House price inflation rose to an annual rate of 9.2% in March, up from just 8.2% in February, while the national median price stormed to a new record high of $440,000, up $25,000 in just a month, according to the Real Estate Institute.
However, sales volumes nationally were well down on the volumes reported on the same time a year ago, while inflation in the hot and volatile Auckland market eased to 12.1% after spiking to 16.9% in February.
The figures run directly counter to those produced earlier this week by government valuer Quotable Value.
Auckland and Canterbury/Westland both recorded new high median prices of $637,000 (up 13.3% on a year ago) and $401,000 (up 11.7% on a year ago), respectively. See here for full regional breakdown.
It appears clear, however, the effects of the Reserve Bank's 'speed limits' on high loan-to-value lending, introduced in October, are still causing severe distortions in the market.
Banks have pulled their low deposit lending back to well below the 10% limit imposed by the RBNZ and would-be first home buyers have as a consequence largely retreated from the market.
The fact that far fewer numbers of houses are being sold in lower price brackets has been seriously throwing around both the average and median prices recorded.
Westpac chief economist Dominick Stephens said house sales remained low in the REINZ's latest housing market figures, and the number of days required to sell a house rose slightly, "indicating that the housing market remains subdued".
But he said the price data emerging from the housing market was "a bit more mysterious". and was concerned that the REINZ's house price index "may have been skewed by the RBNZ's LVR restrictions".
"In the present circumstances, we prefer the Quotable Value monthly house price index as a more accurate measure of house prices. This has registered a sharp slowdown in house price inflation since the start of the year. The difficulty is that Quotable Value only records sales upon settlement, meaning the data is effectively two months behind the REINZ series.
"So the jury remains out on the trend in house prices. All we know for sure is that house price inflation was very slow two months ago."
This table below from REINZ of the composition of the latest month's house price sales compared with a year ago demonstrates the falling off of sales in the low end.
REINZ said while the total number of sales was down 10% compared with March 2013, the number of sales below $400,000 fell by 21.9%. This followed a fall in sales below $400,000 of 17.7% between February 2014 and February 2013. REINZ concludes: "This may be indicative of fewer sales in the lower price brackets since the imposition of the LVR restrictions."
REINZ data shows there were 7315 unconditional residential sales in March, a 10% fall on the exceptionally high level of sales recorded for March 2013 (8,128), but a 19.4% increase from February. March is typically the busiest month of the year for real estate sales, however, on a seasonally adjusted basis the level of sales was about in line with sales in February, and down 9.5% compared to March 2013.

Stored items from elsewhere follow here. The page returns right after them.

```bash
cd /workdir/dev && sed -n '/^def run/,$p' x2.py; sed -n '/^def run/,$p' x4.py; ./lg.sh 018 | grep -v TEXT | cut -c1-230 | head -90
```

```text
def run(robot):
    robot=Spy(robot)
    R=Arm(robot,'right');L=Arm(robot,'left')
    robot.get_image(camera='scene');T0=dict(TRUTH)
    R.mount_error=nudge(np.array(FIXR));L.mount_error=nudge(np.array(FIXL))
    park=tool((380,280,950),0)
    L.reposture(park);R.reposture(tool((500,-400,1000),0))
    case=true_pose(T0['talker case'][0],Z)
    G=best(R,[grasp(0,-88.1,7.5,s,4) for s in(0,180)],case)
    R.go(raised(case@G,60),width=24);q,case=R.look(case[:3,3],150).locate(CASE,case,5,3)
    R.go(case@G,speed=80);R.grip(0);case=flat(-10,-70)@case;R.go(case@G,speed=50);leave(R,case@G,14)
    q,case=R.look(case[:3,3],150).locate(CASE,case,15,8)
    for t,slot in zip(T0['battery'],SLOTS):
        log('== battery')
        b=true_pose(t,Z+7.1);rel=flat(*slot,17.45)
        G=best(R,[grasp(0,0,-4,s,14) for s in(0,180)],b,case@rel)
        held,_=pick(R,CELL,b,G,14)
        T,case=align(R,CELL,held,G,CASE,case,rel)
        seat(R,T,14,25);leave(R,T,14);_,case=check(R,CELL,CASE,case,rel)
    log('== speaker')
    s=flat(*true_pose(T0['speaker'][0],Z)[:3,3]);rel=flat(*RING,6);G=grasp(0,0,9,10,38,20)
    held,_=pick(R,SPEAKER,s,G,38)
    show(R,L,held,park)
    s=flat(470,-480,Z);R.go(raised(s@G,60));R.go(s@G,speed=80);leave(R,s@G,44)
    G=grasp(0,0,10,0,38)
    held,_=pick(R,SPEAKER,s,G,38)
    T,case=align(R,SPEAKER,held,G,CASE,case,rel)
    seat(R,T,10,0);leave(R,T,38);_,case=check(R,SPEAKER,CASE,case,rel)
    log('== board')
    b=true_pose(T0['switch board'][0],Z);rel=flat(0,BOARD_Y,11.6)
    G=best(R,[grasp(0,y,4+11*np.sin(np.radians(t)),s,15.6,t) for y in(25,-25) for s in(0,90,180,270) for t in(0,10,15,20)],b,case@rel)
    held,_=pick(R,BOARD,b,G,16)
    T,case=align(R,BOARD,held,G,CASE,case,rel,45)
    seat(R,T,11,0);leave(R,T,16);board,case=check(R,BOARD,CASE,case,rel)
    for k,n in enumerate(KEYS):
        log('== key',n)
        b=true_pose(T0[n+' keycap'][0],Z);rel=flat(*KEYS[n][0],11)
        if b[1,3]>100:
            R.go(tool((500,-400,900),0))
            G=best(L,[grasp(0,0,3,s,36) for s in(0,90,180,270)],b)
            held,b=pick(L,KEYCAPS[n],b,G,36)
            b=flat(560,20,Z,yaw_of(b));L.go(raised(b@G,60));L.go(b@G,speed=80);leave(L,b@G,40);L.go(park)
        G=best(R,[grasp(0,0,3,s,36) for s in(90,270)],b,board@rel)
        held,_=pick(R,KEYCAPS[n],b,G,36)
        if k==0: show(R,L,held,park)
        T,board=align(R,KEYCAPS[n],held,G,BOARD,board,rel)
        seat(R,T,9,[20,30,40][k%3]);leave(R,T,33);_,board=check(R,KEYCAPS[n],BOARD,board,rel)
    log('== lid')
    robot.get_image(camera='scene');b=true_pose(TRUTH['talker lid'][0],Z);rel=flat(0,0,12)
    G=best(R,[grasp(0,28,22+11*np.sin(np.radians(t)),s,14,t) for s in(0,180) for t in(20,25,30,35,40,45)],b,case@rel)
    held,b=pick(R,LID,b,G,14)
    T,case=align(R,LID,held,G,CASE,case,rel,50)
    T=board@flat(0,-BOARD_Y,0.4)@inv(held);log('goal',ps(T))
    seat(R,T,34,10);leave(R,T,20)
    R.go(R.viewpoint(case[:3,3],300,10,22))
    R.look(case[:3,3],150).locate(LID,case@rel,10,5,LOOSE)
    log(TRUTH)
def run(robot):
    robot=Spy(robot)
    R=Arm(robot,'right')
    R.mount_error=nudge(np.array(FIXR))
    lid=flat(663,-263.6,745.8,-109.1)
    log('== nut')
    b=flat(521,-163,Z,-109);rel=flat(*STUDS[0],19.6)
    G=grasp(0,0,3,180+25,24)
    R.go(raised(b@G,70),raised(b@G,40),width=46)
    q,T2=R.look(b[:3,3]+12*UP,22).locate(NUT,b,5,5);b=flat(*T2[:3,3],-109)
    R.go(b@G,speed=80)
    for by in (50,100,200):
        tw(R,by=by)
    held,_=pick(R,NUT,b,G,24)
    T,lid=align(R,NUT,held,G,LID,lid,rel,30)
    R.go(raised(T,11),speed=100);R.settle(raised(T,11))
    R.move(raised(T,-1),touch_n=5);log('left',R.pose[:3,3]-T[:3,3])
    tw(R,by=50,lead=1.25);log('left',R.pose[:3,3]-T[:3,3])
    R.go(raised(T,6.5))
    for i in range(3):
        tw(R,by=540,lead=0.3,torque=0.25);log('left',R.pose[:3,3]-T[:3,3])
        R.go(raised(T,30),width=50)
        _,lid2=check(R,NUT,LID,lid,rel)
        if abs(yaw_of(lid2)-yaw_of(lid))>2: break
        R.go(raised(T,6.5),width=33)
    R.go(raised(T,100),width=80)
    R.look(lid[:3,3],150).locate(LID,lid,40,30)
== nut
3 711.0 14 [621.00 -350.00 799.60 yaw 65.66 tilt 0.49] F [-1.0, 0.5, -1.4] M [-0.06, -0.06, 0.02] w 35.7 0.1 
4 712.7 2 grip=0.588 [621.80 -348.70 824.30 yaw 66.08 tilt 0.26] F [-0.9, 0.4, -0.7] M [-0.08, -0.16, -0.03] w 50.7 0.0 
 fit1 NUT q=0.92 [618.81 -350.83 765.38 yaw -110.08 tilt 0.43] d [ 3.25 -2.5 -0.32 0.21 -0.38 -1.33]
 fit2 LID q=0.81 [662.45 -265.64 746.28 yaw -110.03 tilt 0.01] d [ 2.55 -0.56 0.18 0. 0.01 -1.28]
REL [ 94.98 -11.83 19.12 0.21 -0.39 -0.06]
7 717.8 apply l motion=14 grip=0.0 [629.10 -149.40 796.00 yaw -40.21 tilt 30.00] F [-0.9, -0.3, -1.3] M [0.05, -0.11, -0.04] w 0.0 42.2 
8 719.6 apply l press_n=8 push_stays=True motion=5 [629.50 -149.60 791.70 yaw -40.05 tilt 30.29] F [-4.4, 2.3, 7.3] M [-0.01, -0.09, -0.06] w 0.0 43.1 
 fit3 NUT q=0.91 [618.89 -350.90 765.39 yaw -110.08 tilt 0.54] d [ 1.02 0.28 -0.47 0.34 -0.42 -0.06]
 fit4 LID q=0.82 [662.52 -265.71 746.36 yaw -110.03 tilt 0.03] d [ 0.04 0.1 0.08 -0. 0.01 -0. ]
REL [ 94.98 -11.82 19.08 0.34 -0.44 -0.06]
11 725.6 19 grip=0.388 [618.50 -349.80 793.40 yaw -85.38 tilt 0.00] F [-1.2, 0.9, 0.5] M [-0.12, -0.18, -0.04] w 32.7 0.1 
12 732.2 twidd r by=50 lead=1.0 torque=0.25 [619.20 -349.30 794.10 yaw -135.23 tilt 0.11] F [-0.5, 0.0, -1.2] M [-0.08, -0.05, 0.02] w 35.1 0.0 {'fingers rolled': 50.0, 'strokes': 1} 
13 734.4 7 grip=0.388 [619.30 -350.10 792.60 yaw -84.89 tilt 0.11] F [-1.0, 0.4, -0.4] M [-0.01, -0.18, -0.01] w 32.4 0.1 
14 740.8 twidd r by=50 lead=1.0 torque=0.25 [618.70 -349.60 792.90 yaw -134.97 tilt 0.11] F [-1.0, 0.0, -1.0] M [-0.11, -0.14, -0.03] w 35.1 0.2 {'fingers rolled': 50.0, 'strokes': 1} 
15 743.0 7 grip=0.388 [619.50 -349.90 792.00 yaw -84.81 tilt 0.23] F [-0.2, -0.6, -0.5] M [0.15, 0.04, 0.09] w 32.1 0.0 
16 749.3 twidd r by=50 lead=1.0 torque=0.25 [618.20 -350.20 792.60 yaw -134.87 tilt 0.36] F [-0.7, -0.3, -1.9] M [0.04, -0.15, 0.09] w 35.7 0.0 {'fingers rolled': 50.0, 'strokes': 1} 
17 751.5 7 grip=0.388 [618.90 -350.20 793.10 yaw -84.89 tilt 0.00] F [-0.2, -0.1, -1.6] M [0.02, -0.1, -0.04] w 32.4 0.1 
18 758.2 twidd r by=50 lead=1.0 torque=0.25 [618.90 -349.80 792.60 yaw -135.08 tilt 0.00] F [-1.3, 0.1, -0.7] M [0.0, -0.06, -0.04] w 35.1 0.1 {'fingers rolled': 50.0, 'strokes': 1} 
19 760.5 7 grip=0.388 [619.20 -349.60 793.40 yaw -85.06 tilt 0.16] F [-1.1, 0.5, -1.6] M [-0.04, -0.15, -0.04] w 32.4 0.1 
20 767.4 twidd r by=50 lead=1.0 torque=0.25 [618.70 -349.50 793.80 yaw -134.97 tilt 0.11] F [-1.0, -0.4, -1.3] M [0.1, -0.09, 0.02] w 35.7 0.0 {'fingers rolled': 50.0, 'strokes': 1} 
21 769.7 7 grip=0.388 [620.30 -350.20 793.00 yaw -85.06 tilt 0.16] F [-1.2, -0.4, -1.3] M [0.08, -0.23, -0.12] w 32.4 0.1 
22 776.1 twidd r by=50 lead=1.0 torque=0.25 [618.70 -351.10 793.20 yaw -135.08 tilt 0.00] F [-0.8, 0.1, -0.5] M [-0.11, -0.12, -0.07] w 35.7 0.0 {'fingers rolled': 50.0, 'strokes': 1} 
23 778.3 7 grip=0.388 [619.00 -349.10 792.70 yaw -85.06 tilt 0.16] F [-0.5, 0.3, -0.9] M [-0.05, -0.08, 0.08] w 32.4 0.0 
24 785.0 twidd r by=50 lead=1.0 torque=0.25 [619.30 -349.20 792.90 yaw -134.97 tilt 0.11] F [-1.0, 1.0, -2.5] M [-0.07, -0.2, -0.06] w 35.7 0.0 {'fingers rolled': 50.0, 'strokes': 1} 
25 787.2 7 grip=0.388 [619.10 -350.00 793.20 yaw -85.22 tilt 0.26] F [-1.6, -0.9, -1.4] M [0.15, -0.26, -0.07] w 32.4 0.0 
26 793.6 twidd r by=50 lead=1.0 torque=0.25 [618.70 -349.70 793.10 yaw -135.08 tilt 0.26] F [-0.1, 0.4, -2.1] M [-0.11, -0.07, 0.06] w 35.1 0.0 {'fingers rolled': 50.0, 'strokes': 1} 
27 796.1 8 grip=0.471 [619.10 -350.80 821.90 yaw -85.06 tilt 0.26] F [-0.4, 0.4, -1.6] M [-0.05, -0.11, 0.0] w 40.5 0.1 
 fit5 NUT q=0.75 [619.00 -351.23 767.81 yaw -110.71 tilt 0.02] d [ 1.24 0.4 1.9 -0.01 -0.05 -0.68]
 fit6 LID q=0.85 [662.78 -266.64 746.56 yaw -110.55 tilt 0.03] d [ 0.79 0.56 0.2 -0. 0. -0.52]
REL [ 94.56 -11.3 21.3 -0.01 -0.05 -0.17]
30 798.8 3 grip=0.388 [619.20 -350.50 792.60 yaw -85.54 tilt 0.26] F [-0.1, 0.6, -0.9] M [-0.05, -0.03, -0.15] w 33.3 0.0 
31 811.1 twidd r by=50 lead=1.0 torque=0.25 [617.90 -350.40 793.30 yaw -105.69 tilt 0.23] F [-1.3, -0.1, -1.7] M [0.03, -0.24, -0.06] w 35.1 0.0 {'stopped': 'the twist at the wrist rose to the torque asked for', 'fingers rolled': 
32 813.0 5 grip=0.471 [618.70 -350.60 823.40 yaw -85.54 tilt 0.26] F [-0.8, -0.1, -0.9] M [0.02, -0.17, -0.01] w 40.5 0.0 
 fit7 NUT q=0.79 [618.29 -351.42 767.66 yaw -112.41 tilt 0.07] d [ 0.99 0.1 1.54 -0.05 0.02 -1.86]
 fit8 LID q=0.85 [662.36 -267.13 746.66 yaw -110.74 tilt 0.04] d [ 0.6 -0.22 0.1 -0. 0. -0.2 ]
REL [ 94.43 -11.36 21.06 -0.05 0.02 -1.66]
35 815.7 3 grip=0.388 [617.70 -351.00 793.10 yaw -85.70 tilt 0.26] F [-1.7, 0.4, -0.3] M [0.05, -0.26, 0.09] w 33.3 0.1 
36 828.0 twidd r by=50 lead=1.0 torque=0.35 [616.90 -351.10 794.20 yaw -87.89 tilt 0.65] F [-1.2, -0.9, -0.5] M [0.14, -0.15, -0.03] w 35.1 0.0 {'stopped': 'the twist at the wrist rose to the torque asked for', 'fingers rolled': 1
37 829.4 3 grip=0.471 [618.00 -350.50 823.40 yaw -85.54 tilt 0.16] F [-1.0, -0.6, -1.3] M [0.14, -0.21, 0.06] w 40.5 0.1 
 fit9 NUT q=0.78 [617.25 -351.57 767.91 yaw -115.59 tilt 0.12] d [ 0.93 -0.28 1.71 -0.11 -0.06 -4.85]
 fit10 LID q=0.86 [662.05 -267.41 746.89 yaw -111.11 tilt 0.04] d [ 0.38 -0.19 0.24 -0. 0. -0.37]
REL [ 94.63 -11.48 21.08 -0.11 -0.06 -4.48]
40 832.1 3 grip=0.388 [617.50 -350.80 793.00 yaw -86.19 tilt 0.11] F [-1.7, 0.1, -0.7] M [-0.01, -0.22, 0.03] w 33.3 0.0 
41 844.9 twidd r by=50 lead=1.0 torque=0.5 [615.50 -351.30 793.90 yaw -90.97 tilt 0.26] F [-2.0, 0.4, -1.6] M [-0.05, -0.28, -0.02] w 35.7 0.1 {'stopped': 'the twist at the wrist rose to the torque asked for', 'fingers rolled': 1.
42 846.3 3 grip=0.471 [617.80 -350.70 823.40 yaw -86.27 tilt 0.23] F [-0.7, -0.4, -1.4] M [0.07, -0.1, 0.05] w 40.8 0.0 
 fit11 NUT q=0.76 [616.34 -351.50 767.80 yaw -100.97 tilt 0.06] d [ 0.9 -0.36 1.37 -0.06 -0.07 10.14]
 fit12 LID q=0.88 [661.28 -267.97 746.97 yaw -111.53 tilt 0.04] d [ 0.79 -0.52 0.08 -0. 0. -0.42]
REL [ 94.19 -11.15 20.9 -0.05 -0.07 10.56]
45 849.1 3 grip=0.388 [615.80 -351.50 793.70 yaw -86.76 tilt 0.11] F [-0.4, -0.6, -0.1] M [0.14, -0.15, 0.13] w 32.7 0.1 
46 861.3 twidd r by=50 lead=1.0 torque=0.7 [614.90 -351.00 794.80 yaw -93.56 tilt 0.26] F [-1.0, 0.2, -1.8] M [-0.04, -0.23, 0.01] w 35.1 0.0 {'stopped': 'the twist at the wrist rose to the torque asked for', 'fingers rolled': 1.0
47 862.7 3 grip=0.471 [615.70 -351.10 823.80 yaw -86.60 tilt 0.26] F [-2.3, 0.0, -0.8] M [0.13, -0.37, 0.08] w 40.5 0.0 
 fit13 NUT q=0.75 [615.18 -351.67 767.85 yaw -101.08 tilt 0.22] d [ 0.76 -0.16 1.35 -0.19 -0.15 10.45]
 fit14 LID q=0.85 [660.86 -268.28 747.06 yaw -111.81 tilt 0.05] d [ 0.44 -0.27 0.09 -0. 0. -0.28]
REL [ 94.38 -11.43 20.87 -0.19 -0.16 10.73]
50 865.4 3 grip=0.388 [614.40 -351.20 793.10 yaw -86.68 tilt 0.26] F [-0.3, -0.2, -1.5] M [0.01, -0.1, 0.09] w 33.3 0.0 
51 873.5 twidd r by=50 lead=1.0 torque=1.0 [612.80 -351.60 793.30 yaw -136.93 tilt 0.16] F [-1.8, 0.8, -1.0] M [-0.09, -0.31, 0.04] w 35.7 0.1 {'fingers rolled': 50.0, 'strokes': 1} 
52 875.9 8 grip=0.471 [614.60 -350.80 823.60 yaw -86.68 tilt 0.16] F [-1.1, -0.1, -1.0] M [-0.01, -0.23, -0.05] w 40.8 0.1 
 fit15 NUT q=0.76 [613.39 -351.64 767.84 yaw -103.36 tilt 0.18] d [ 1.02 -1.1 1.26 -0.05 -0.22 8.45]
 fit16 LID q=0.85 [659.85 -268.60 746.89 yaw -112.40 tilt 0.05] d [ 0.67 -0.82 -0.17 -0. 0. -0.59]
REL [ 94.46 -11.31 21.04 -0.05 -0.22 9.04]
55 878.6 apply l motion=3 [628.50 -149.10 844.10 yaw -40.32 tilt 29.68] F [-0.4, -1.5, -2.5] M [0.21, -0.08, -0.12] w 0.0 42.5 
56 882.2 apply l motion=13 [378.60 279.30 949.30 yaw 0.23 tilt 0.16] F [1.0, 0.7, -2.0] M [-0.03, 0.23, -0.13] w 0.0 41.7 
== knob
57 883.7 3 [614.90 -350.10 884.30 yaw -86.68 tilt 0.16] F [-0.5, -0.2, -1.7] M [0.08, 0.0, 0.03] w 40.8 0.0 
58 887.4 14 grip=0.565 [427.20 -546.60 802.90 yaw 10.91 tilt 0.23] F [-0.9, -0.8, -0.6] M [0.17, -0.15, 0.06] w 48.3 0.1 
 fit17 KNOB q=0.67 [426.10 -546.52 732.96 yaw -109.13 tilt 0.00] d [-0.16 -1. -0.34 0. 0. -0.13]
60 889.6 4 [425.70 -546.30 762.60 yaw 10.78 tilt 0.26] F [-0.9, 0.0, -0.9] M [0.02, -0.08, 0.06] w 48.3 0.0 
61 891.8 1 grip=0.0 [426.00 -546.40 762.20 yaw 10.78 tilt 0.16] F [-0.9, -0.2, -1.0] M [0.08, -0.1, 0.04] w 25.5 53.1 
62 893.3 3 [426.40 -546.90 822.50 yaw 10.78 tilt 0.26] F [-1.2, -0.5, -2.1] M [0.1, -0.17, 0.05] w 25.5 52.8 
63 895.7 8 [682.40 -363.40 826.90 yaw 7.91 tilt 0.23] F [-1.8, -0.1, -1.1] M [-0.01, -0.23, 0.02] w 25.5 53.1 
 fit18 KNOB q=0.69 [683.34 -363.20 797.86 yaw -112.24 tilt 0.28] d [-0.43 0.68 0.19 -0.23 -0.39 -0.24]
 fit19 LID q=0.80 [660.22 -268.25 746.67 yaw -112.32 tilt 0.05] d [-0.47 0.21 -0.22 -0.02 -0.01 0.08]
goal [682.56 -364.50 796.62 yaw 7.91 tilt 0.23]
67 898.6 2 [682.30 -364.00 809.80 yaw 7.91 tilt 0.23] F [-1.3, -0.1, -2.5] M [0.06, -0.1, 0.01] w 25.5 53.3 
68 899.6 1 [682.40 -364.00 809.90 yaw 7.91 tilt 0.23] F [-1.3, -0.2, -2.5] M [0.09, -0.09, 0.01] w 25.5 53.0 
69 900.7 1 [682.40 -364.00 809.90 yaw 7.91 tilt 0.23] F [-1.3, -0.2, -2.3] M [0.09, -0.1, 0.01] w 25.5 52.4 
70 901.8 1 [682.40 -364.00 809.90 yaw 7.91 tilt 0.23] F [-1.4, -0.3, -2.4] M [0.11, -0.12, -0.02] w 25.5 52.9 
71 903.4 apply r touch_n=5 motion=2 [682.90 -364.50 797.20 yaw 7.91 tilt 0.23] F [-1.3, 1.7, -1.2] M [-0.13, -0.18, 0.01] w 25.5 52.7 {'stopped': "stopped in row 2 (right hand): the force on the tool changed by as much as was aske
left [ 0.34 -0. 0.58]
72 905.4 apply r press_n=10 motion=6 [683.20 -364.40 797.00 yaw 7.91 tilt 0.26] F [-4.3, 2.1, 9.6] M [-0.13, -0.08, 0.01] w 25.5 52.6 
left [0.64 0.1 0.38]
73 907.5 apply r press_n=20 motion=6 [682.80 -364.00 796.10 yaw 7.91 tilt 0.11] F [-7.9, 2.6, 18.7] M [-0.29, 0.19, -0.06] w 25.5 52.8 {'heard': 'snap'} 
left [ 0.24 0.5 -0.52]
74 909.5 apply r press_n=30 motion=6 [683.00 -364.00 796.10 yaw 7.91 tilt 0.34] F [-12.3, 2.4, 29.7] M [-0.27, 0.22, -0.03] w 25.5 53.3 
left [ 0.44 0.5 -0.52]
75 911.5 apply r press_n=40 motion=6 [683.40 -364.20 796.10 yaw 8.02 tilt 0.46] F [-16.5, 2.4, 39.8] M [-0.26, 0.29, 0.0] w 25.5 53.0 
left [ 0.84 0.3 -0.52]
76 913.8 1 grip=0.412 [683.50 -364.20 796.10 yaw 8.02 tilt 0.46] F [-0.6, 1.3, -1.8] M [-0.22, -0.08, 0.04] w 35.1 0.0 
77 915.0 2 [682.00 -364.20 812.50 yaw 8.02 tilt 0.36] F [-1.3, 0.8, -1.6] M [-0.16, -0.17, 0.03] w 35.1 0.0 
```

The latest house price inflation rate compares with 9.9% as recently as October and follows a recent sharp fall in the rate. Auckland's house price inflation was running at around 20% earlier last year.
The Reserve Bank said at the time it introduced the LVR limits last year that it expected house price inflation to peak at around 10% and most economists are picking an easing of price growth this year, with an expected rate of about 6.5% growth a popular pick - though forecaster Infometrics says house price inflation may dip as low as 2.4% this year before bouncing back strongly next year.
REINZ chief executive Helen O’Sullivan said the results for March further defined the divide between the drivers of the current residential market - Canterbury and Auckland - and the rest of the country.
"The low levels of stock held by agents in Canterbury and Auckland further suggests that there are not enough homes available to meet the demand from potential buyers," she said.
"There are also clear signs that the national sales volume trend is easing, continuing the trend that began last November. Only two of twelve regions, representing only 3.9% of total sales, showed an increase in sales volumes compared with March 2013.
"Despite the easing trend in volumes the median price continues to reach new highs, however, this may be due to the dominance of Auckland and Canterbury in the sales data and a noticeable shift in sales towards high value properties."
O'Sullivan said there appeared to be an increasing divergence between the regions that are seeing growth in their property markets; such as Auckland, Canterbury and Waikato/Bay of Plenty, and regions where the property market is far more subdued; such as Wellington, Hawkes Bay, Manawatu/Wanganui and Otago and Southland.
In many of the quieter regions the impact of LVR restrictions on first home buyers is still reported as strong.”
Volumes sold - REINZ
Select chart tabs
17 Comments
"By the end of
2014, Infometrics predicts that house price inflation will have eased to 2.4%pa.
T he biggest slowdown in house price inflation is likely to occur in Auckland, where
affordability issues suggest that the LV R restrictions should have the greatest effect.
However, in Christchurch, the influx of migrants into the city is exacerbating the
region’s shortage of housing, and Infometrics expects less of a drop-off in house
price growth to occur there.
Healthy economic and income growth throughout 2014 and 2015 will underpin
strong demand for housing next year and lead to another round of house price
inflation. Supply issues should ensure that house prices in Auckland and Canterbury
continue to rise relatively rapidly. A substantial 82% of respondents to the CPII
survey expect the Auckland housing market to still be undersupplied at the end of
this year, with just 9% expecting there to be an excess stock of housing by the end
of 2014.
T he strength of export incomes and their stimulatory effect on provincial economies
is likely to drive up property prices around the rest of the country as well.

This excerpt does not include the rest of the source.